Somos todos replicantes

Replicantes

Se o que define a humanidade é a capacidade de enxergar no outro um igual, estamos falhando miseravelmente. Em Blade Runner 2049, continuação do clássico da ficção científica de 1982, Ryan Gosling interpreta o personagem K., um replicante que caça outros replicantes. Mesmo dotado de sentimentos, os replicantes não são considerados seres humanos por terem sido concebidos artificialmente, embora feitos de carne e osso, por meio da bioengenharia (e não androides como o título em português do filme original indicava). Ainda assim, é através deles que o filme nos faz questionar o que é a essência do que chamamos de raça humana.

Gerou certa controvérsia no filme a personagem Joi, vivida pela atriz Ana de Armas. Trata-se de uma inteligência artificial que toma a forma de uma mulher em formato de holograma. Vendida em escala industrial, ela é programada para amar incondicionalmente seu proprietário, atendendo seus desejos e sempre querendo agradar de forma submissa. A polêmica se deu pela forma como ela supostamente retrataria a mulher como mero objeto, mas a questão é justamente a de que ela é uma projeção de um certo ideário feminino gerado pela sociedade patriarcal, onde a mulher deve sempre servir ao homem, sendo a função dela apenas cumprir o papel por ele designado.

O que o filme traz, na verdade, é uma visão crítica dos relacionamentos humanos tal como hoje se constroem. O personagem de K. não tem vida social que não seja o trabalho. Sua única relação além disso é com um software que atende seus anseios narcisistas e sempre o está adulando para garantir que tudo esteja bem.

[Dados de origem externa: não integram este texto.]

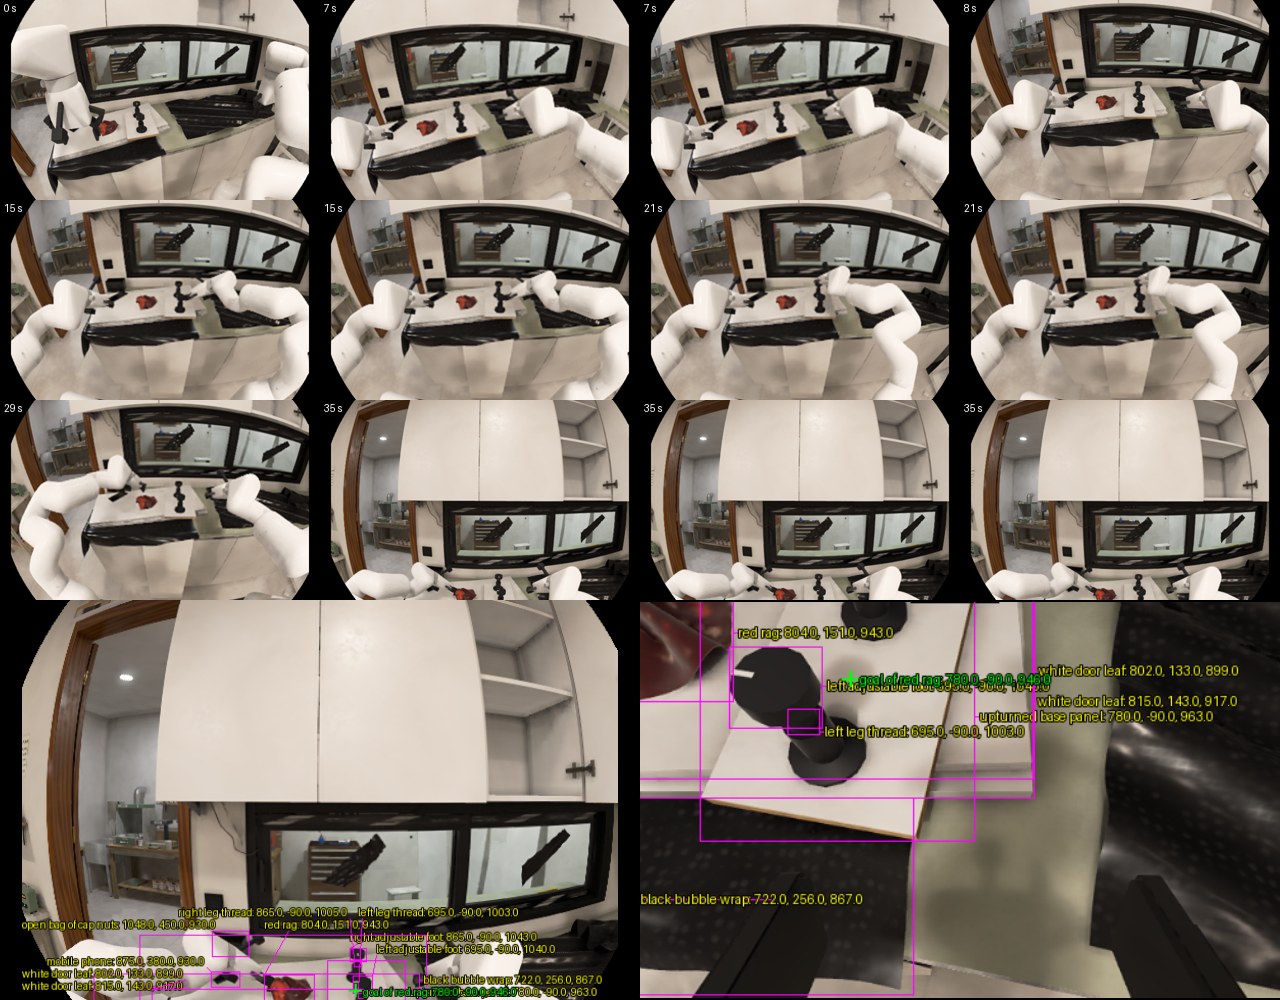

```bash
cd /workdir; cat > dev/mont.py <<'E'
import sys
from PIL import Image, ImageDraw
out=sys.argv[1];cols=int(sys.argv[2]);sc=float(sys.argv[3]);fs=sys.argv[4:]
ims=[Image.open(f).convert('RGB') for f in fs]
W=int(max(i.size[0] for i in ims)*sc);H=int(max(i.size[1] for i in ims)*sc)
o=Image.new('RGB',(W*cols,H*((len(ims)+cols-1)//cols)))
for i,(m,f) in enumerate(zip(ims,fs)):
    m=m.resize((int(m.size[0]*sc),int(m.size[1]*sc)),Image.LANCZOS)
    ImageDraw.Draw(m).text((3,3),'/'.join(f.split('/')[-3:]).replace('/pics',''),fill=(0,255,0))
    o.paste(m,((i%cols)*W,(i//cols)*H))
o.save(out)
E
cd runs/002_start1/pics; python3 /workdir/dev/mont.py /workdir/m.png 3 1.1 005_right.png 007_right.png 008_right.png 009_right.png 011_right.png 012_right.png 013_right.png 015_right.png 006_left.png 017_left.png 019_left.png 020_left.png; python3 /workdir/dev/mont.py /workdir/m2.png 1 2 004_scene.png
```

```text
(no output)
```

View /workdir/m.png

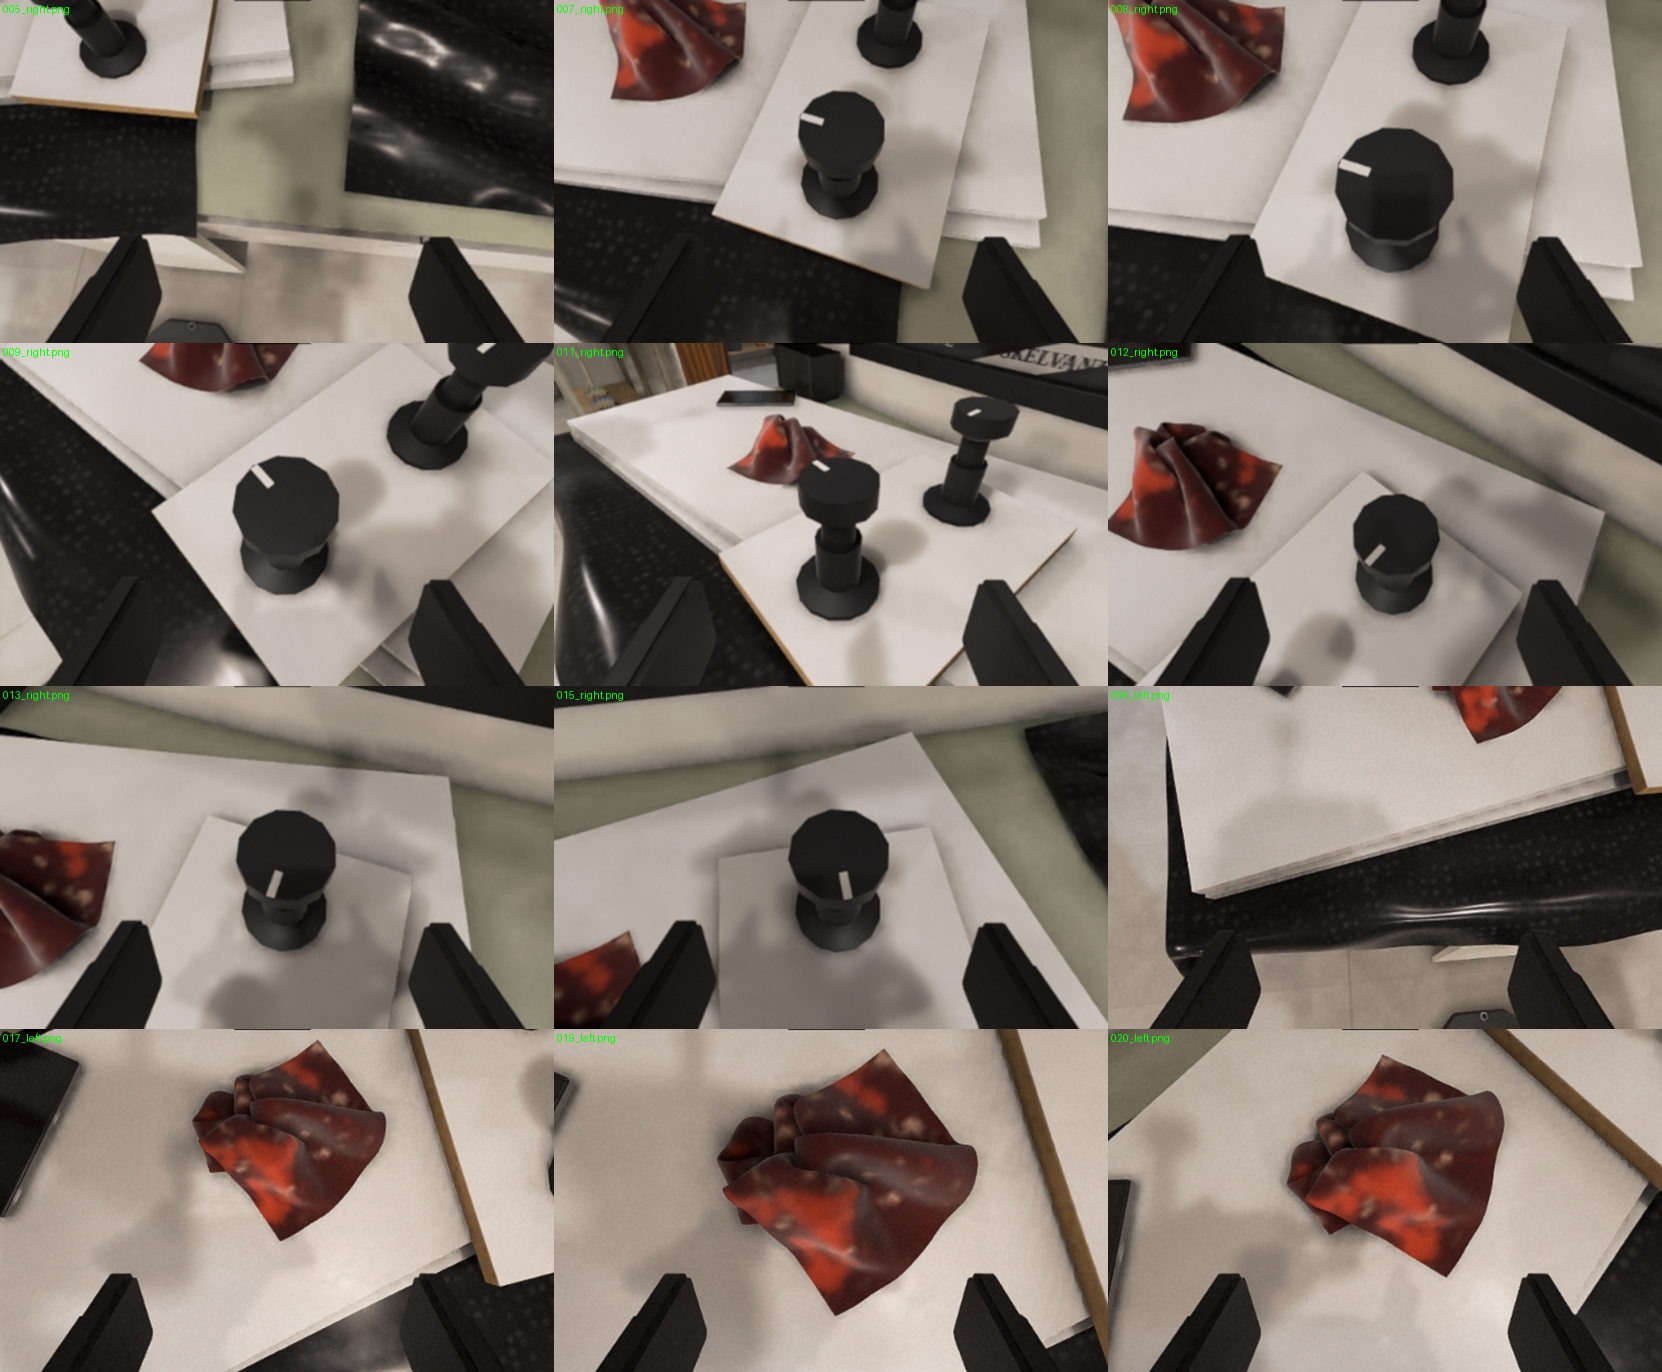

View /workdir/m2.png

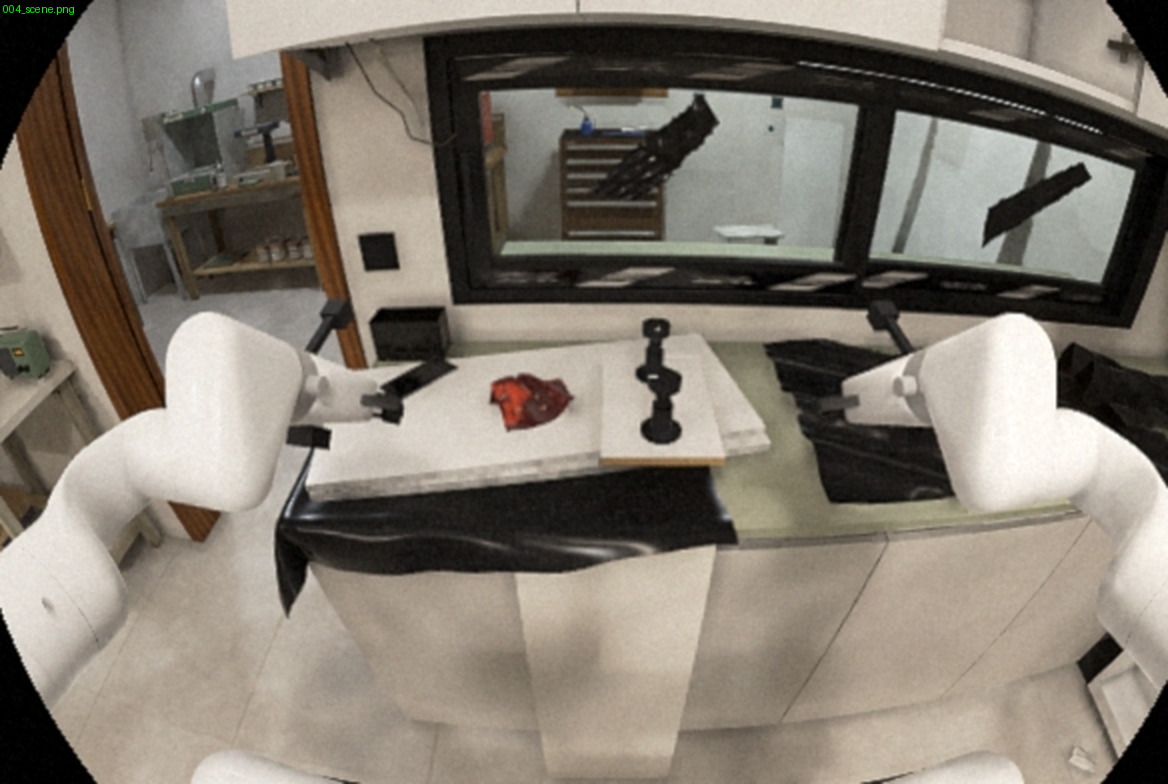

Com isso, não importa que o mundo a sua volta esteja desabando, cercado de miséria e desolação.

Seguindo a ambientação do Blade Runner original, o filme retrata o pesadelo urbano em que vivemos, projetando em um futuro próximo ao caos ambiental, a poluição sonora e visual, com propaganda se utilizando de apelos sexuais primitivos com o único objetivo de produzir lucro. A cidade no filme é barulhenta, suja, violenta e superpovoada, e o único momento de alívio é quando se tranca a porta de casa e se pode afundar numa realidade virtual onde tudo pode ser esquecido.

É aqui que o filme se conecta com a nossa realidade. Fala de nossa constante conexão com as redes sociais, cujos algoritmos são projetados para nos adular e nos fazer querer sentir protegidos dentro de bolhas onde todos concordam com nossas visões de mundo. Enquanto isso, o planeta caminha para o apocalipse ecológico, as riquezas estão cada vez mais concentradas nas mãos de poucos, e nossos humores são manipulados para um constante conflito onde somos o bem e o adversário é o mal.

Desta forma, conseguimos nos conectar mais com a interface de softwares do que com pessoas com quem somos obrigados a conviver. Perdeu-se todo o constrangimento em se defender posições preconceituosas, como extermínio de homossexuais, moradores de rua, criminosos e menores infratores, ou qualquer outro grupo escolhido como vilão. Mais do que isso, alguns movimentos organizados chegam mesmo a exigir que escolas e museus sejam proibidos de tocar em qualquer tema que trate da diversidade como algo positivo. Querem anular o debate simplesmente forçando a sociedade a fingir que não existe o que é diferente.

O filme aponta para uma solução, que não vai ser contada aqui qual é. A grande reflexão que fica, contudo, é que cabe aos próprios replicantes se organizarem para mudar as estruturas sociais. Mais do que a origem, o que importa é o sentimento, e é isto o que nos faz humanos. A nulificação do diferente visa a manutenção dos próprios privilégios, e não vai simplesmente tentando se adequar ao sistema que o reconhecimento virá. Pois não importa o quanto você seja bom ou tenha servido bem ao Poder, no final você sempre será lembrado de que é um replicante, e não um humano. Se no Blade Runner original a revolta se dava contra o próprio criador, em Blade Runner 2049 nos é apontado que só atuando coletivamente, abandonando o individualismo e o egoísmo, é que poderemos obter a verdadeira libertação. Sozinhos, somos como lágrimas na chuva. Unidos, somos a própria tempestade que leva o temor às estruturas.